Introduced in 1997, the IEEE 802.11 WiFi standard has become the ubiquitous method for
network connectivity. The standard has continually evolved to deliver higher data rates,
longer range, reliability, and security. With the arrival of WiFi 7, otherwise known as 802.11be
or ‘Extra High Throughput’ (EHT), comes the promise of a huge increase in speed, super-low
latency, twice the channel bandwidth, and rock-solid reliability.

The journey to WiFi7


WiFi 7 builds upon the developments in WiFi 6/6E to deliver outstanding performance while
remaining backward compatible with earlier standards

Source: Intel: https://www.intel.com/content/www/us/en/products/docs/wireless/wi-fi-7.html

Frequency bands, Channels & Bandwidth


Like 6E, WiFi 7 will utilise 6GHz spectrum to offer channel bandwidth up to 320MHz,
effectively doubling transmission speed.

Source: Intel: https://www.intel.com/content/www/us/en/products/docs/wireless/wi-fi-7.html

Modulation


In common with other wireless protocols, WiFi uses Quadrature Amplitude Modulation (QAM) to
encode data on to the modulated RF. WiFi 7 uses 4K QAM enabling a 20% increase over WiFi 6/6E.
However, this comes at a cost of higher noise sensitivity.
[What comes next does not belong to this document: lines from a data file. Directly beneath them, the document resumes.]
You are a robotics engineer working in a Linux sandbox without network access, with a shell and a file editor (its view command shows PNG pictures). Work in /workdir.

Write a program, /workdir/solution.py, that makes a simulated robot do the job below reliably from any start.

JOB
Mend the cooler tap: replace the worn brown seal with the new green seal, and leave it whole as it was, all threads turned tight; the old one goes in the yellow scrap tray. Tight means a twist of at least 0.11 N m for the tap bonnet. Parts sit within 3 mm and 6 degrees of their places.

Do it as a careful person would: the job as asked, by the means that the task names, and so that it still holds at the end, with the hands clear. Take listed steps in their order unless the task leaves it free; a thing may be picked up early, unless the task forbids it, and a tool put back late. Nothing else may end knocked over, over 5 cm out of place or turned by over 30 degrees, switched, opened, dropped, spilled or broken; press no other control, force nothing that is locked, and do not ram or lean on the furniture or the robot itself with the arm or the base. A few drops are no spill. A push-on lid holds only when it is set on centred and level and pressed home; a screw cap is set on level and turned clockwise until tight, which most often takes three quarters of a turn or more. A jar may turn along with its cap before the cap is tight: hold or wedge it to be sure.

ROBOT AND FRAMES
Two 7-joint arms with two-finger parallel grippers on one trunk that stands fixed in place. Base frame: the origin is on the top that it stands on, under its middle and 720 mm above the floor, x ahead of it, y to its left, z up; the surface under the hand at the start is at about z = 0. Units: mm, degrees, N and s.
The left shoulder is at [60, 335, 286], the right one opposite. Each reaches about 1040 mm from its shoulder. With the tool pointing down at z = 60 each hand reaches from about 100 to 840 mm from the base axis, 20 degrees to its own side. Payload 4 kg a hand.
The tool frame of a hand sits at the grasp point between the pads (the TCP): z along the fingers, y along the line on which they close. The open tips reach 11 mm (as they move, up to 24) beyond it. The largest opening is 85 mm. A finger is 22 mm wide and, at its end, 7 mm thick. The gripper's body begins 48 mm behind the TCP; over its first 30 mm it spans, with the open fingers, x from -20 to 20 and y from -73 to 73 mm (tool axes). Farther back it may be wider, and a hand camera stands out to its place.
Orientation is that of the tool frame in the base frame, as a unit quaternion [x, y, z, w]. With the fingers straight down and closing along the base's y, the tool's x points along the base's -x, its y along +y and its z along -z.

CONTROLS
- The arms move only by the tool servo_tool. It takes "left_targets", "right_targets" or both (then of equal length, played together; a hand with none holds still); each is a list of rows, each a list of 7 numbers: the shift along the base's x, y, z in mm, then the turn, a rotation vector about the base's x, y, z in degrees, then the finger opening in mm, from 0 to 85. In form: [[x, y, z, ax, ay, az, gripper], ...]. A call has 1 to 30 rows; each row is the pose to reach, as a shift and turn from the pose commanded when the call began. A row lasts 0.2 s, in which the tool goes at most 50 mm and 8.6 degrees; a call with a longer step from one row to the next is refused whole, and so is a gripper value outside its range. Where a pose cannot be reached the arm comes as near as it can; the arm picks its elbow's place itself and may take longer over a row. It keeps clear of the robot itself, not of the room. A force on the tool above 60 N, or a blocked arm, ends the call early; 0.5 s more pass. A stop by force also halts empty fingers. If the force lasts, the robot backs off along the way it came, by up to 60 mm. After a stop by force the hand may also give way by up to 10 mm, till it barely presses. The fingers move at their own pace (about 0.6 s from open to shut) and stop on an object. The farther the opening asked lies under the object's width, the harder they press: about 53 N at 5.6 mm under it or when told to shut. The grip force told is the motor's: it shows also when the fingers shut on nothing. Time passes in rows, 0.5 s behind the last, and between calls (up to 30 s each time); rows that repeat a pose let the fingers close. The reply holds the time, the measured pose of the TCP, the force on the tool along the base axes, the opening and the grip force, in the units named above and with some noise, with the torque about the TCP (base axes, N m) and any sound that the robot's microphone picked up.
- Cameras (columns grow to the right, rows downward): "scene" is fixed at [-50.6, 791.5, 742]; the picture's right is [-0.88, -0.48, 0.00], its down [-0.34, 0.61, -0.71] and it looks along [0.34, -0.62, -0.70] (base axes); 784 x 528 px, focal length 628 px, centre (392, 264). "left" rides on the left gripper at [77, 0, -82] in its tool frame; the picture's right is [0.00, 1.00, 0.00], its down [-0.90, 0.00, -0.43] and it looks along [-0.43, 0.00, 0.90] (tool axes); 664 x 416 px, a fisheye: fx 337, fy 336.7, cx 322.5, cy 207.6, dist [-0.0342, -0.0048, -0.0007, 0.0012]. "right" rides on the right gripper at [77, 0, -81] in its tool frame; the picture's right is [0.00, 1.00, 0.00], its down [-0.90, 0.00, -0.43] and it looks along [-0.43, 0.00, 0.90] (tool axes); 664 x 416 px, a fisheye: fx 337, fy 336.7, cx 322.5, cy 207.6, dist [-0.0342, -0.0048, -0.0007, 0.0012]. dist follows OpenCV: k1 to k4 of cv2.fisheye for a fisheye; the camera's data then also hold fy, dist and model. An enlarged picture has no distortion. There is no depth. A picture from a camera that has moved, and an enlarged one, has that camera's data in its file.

Source: ONSemi: https://www.onsemi.com/company/news-media/blog/iot/wi-fi-7-morethan-just-extremely-high-throughput

Wi-Fi 7 supports 4096 QAM— each constellation point on the right represents 12-bit data
(symbol). In other words, each point modulated with QAM in Wi-Fi 7 can carry 2 more bits of
information than Wi-Fi 6. That is a 20% increase in speed.

Spectral efficiency: OFDMA and Multiple Resource Units (RU)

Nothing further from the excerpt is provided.